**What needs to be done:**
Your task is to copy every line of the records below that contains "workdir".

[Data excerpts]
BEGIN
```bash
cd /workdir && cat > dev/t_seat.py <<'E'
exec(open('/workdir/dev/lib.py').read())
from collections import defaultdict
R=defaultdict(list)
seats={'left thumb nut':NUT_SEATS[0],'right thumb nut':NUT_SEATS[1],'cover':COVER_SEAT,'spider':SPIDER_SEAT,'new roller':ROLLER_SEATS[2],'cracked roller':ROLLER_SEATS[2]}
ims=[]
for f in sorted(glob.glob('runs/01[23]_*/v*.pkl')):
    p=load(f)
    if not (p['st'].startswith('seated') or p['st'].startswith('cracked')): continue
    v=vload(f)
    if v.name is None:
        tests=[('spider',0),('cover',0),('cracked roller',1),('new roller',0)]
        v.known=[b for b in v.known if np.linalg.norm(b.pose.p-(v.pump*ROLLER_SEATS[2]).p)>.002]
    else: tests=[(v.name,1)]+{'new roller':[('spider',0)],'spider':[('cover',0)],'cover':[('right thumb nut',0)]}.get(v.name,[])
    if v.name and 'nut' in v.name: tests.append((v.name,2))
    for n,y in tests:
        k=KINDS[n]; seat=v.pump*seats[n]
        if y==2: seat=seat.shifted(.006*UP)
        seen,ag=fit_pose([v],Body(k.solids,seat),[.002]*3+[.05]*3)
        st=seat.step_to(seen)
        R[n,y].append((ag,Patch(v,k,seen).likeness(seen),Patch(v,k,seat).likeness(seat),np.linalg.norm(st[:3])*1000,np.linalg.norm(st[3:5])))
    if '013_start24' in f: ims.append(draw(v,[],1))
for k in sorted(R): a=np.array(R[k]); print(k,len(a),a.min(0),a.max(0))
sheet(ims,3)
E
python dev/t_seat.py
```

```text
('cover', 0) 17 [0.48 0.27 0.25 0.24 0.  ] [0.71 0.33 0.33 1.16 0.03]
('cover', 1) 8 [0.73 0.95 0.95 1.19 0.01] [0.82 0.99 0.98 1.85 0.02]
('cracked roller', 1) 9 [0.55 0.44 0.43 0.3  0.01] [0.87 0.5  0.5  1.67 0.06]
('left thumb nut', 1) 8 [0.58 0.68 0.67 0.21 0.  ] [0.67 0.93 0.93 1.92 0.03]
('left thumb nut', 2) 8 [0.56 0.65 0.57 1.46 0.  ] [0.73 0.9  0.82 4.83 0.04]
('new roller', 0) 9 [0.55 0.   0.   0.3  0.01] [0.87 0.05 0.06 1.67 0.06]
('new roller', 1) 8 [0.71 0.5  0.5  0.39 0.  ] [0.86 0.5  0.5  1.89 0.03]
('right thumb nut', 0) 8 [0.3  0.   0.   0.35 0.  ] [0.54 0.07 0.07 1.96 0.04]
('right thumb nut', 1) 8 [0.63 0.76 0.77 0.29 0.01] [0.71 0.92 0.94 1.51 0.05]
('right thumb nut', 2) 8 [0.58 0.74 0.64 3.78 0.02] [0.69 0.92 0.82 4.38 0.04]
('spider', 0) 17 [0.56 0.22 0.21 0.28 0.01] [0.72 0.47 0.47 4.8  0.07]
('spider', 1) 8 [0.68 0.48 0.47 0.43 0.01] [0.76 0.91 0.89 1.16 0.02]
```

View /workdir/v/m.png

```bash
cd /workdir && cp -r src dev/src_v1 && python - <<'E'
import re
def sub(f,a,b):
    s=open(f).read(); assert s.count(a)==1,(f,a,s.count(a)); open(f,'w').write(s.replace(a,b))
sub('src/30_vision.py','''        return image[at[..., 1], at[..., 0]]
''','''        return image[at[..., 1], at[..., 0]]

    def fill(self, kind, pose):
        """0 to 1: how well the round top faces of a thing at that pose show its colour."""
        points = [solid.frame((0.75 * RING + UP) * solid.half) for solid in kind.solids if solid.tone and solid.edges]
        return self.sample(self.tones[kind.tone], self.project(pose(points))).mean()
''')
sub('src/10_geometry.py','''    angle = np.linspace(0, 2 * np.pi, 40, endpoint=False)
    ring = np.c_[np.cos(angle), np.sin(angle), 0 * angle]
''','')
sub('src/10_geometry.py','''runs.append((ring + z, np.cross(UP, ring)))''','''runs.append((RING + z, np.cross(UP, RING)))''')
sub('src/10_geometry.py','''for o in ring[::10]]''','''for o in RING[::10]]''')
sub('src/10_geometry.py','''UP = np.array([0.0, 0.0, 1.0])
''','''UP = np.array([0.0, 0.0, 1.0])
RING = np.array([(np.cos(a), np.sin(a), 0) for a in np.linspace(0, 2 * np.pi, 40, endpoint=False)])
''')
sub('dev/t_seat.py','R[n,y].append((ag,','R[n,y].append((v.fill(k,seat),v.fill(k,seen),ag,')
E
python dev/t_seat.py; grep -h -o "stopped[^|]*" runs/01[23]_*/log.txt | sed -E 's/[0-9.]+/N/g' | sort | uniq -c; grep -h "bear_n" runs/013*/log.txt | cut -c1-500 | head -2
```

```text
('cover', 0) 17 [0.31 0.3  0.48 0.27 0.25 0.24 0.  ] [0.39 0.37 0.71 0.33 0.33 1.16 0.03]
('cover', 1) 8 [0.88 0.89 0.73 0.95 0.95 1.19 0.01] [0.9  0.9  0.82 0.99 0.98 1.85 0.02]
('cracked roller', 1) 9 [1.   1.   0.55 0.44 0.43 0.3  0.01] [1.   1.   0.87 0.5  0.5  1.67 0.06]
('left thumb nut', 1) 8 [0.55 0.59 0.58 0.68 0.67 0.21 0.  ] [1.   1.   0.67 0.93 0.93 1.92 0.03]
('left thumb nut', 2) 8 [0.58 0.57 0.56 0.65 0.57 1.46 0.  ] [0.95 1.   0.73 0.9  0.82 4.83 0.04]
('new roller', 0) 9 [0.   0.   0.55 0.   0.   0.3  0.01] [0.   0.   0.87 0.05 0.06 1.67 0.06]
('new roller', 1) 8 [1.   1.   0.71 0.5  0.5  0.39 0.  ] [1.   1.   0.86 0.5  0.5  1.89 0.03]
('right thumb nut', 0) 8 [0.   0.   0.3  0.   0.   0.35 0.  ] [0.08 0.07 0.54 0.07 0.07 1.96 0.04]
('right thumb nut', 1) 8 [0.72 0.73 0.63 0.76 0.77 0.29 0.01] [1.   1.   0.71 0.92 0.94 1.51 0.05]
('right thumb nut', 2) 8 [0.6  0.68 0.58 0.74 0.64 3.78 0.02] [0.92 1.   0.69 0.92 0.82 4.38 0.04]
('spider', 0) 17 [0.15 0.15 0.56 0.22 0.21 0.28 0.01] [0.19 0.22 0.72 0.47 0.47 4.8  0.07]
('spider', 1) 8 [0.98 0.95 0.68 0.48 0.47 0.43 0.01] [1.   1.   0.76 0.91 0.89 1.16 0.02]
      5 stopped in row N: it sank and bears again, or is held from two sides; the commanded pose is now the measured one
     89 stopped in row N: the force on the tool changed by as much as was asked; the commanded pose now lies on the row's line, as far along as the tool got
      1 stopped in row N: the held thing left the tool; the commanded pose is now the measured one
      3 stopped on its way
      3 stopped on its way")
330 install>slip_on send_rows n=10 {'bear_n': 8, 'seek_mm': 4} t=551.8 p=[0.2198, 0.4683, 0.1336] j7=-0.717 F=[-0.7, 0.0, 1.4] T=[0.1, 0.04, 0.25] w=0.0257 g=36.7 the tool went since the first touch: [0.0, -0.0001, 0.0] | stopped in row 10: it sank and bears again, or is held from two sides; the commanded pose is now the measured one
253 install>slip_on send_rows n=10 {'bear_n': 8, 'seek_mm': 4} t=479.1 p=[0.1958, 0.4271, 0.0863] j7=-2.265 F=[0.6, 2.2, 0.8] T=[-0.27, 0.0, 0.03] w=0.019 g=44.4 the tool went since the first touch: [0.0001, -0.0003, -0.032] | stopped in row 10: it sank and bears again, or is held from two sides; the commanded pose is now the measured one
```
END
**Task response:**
cd /workdir && cat > dev/t_seat.py <<'E'
exec(open('/workdir/dev/lib.py').read())
View /workdir/v/m.png
cd /workdir && cp -r src dev/src_v1 && python - <<'E'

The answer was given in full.